Sunday, June 24, 2007

earphones.

It just suddenly struck me again today that I have really lost him.

I woke up feeling kinda okay nowadays. I can feel myself breathing. And I thought thy heart isn't hurting anymore. However, to great dismay, I realised it's totally numb. Or rather, I should say I am in a state of shock.

Can't help missing him. But then again, I know I can't. There is simply no point in doing so for there's no way I could ever make my feelings known. A change of role, a switch of status - that's what I am now. Insignificantly invisible. He hinted that I am partly responsible for the way things turn out today... But what the hell did I do? Whatever it is, I know he is avoiding me as if I am a million-dollar-bucks-owed creditor. He just loathes me.

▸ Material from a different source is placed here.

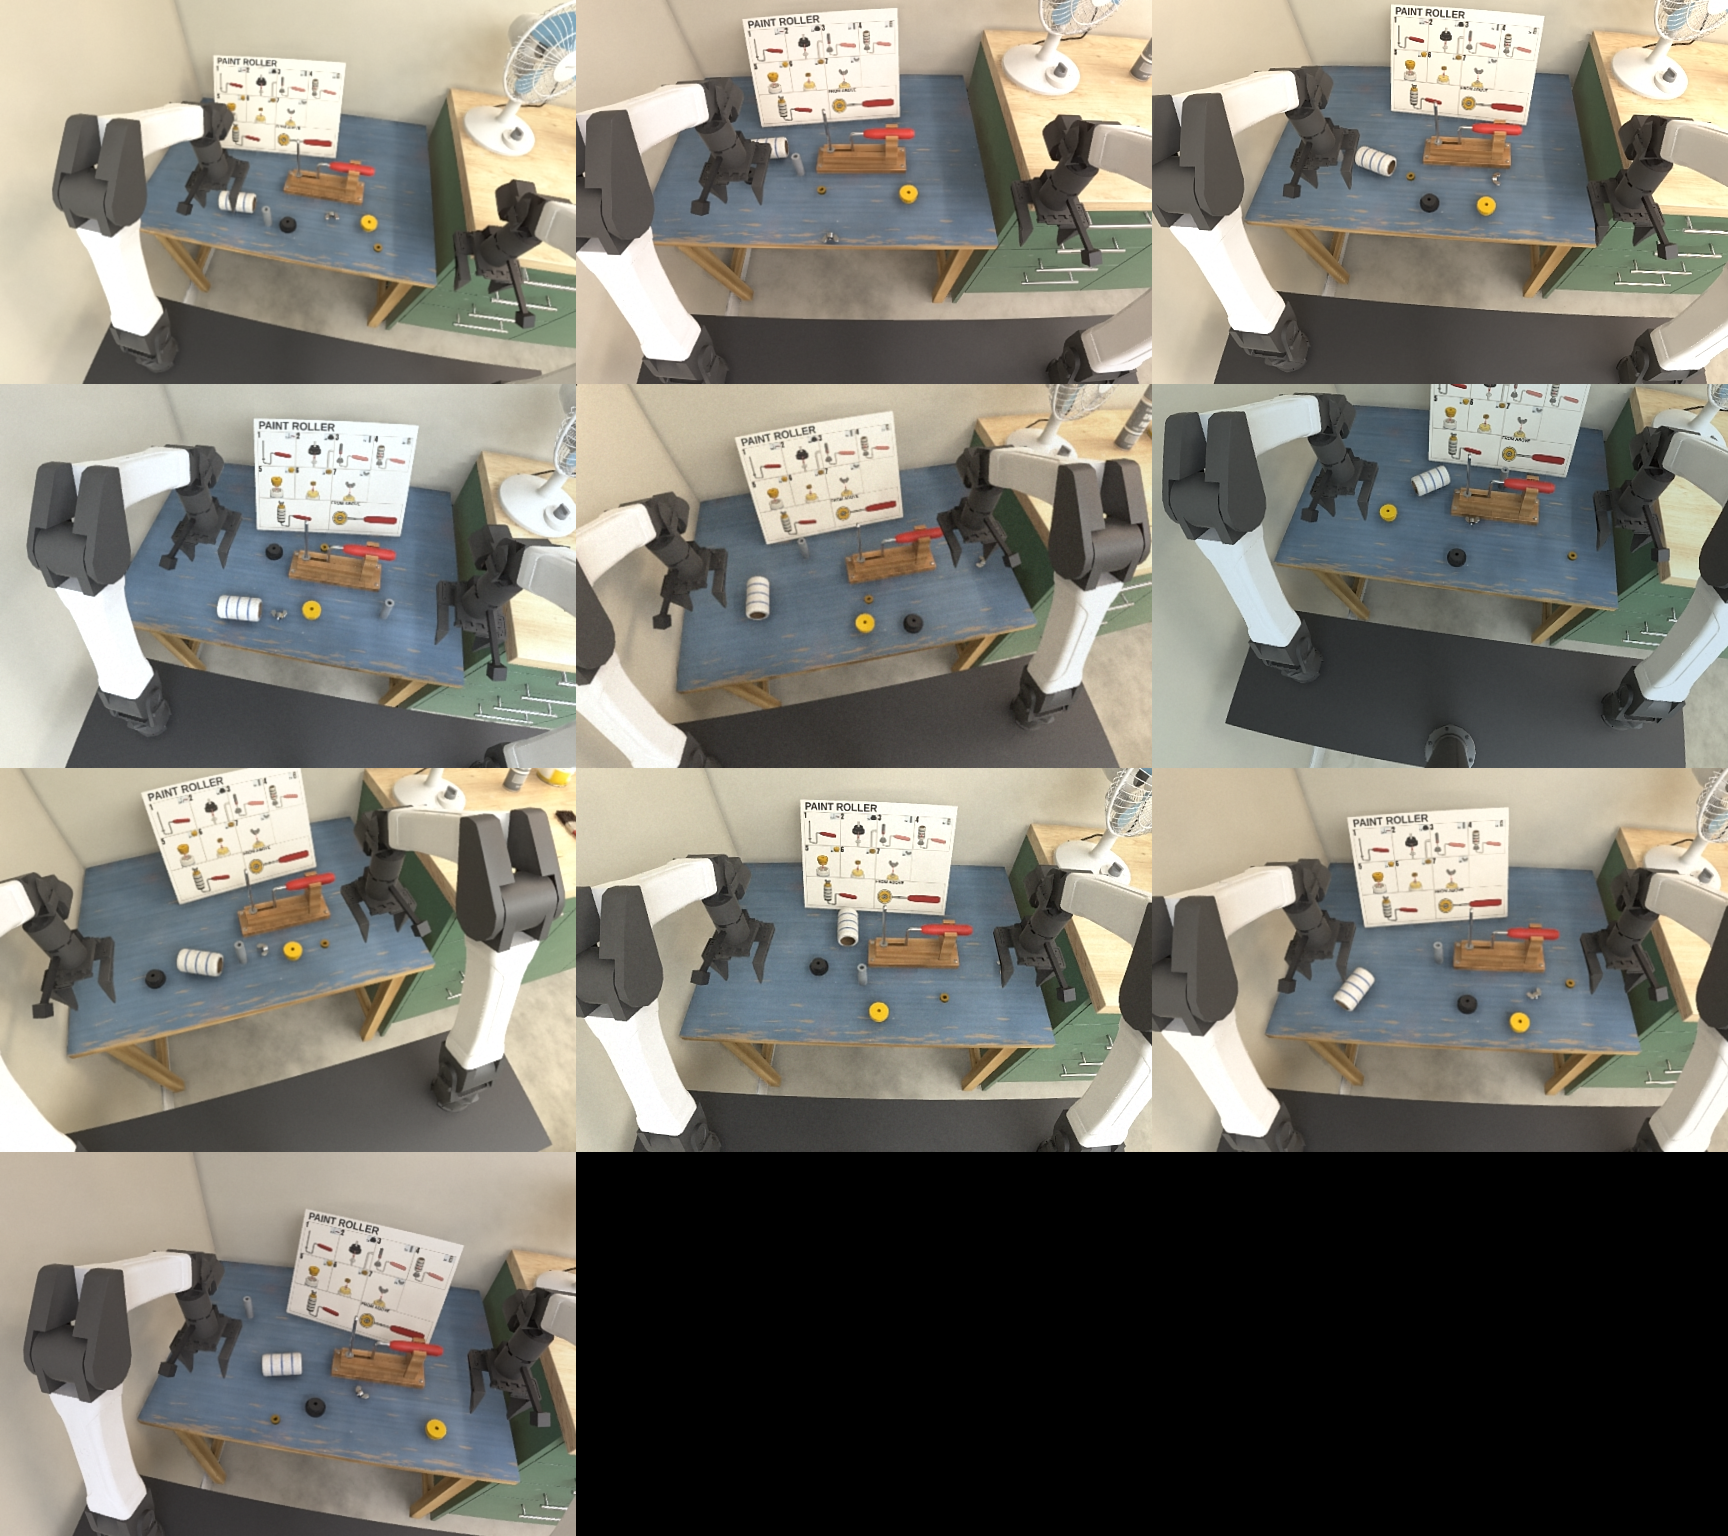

I reminded myself of the humiliation I had received. And I start to finally feel sorry for myself. Why on earth would I even let someone bring me down this way? If he loved me, he won't even let his folks threw insults at me as if I am valueless. When I called his house the other day and to my great disappointment, it's his mother who answered the phone. She sounded as if she was ready to charge at me with a hand dagger (if she's a ninja) or a kitchen knife. Am I really that detestable? I am still deeply missed by my past relationship's mother, er hello? I am also very greatly loved by my friends' mothers, er hello?

And if he really did loved me, would he even let me wait whole night alone? So many, just far too many, decisions he made to validate this very fact that he had never loved me before; he had never treated me and respected me like a human being before. Pause you who are reading this, can you picture yourself putting up with this kinda disrespectful treatment but still clinged on to a relationship in which you long foresee no future in it but still do because you believe in "Love will find a way"? I think it does find a way for itself, not when it is one-sided.

I have to accept that: He is the one who wants to give me up, He wants nothing of me but just a mere passing phase, He just wants to throw everything we've once had away because there are greener pastures in NUS. Oh.. H. Thanks for knocking some bloody sense into me. On which earth, would which guy be able to resist the temptations of more girls, many girls, a lot of girls? Your friend ever since sec one just talks crap as if he's talking with this rectum isn't it? Haha.

I sat in front of my television for two hours today, watching "200 Pounds Beauty" and I have been watching a lot of "South Park" lately. I am about to comb every single season and every single episode of it.

I know all these pain won't stop till I wise up.



spinning around like a big spinning top.